Brushless motors are also now used in some power tools. Brushless motors are still less common than their brushed DC motor equivalents. This is due to increased costs and complexities to manufacture. However brushless motors are increasing their application and it’s likely more and more manufacturers take advantage of brushless technology. 

Are Brushless tools worth the extra expense? 

Price is a major factor in deciding which power tool to buy. Because of the technology brushless motors offer, they are far more expensive compared with a brushed power tool. The most expensive part of a brushless motor is the sensor. 

Because of this, brushless power tools are around 50% more expensive. It’s important to look at the advantages on offer. 

Power 

Brushless tools provide more power than their brushed motor equivalents. This is because there is far less resistance in the brushless motor. 

In a brushed motor, there is a constant contact point between the brush and rotor. This is because more energy is used to power the machine and less energy is spent on friction.  

Brushless motors will also offer more power when needed. They can sense when to ease up on the power or deliver more. 

Battery Life 

Brushless motors are far more efficient than brushed motors. There is a significant impact on battery life since the motor is operating more efficiently.

When converting electricity into power, brushless motors are far more efficient. More of the total power used by the motor is being turned into rotational force and less is being lost as heat. Brushed tools feature carbon brushes which are in constant friction. This causes inefficiencies within the motor and energy is lost as heat. 
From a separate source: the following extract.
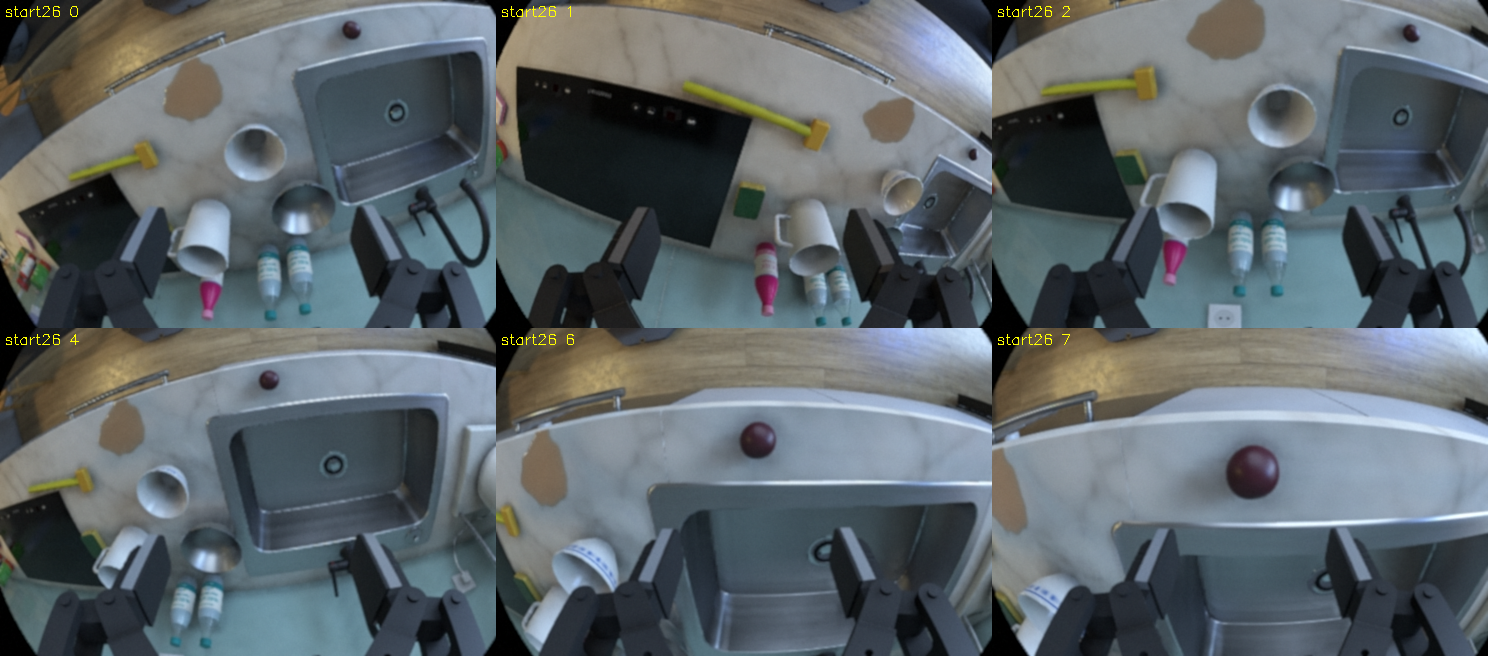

In general, a brushless motor is 85% to 95% efficient whereas a brushed motor is around 75% to 80% efficient. A brushless motor only spends energy where necessary as it can ‘sense’ how much energy is needed. With the combination of this, a brushless motor can do twice the amount of work with the same battery. The below video demonstrates this with two otherwise identical tools: 

Maintenance & Tool Life 

Maintenance can be a significant factor when considering larger machinery. The lifespan of a brushed motor is limited by the brush type. Normally their lifetime is between 1,000 to 3,000 hours.

This is due to the brush of the motor wearing out and needing to be replaced. It is possible to maintain brushes within the motor to prolong its life. This involves regularly servicing and cleaning the brushes. 

Brushless motors can attain tens of thousands of hours of run time and do not require maintenance. Since there are no brushes to wear and there is little to no friction, the lifetime of the machine is far greater. 

‘Smartness’ 

Brushed motors always operate as fast as possible whilst in use. This means that there is no thought process or intelligence contributed to the task at hand. 

For example, if a screw was being drilled into a wooden block there would be one power setting: as fast as possible. 

By contrast a brushless motor has a computer which adjusts according to the task at hand. For example, if the tool detects a lack of resistance, power consumption would be reduced. If the user was drilling into concrete, more torque would be given and more power consumed. This improves battery life but also reduces wear and tear on the machine. 

Summary 

In our view brushless tools are absolutely worth the additional expense compared to brushed. Although you may end up spending 50% more on the original tool, it will last far longer, cost you less to run and maintain and deliver much higher quality results.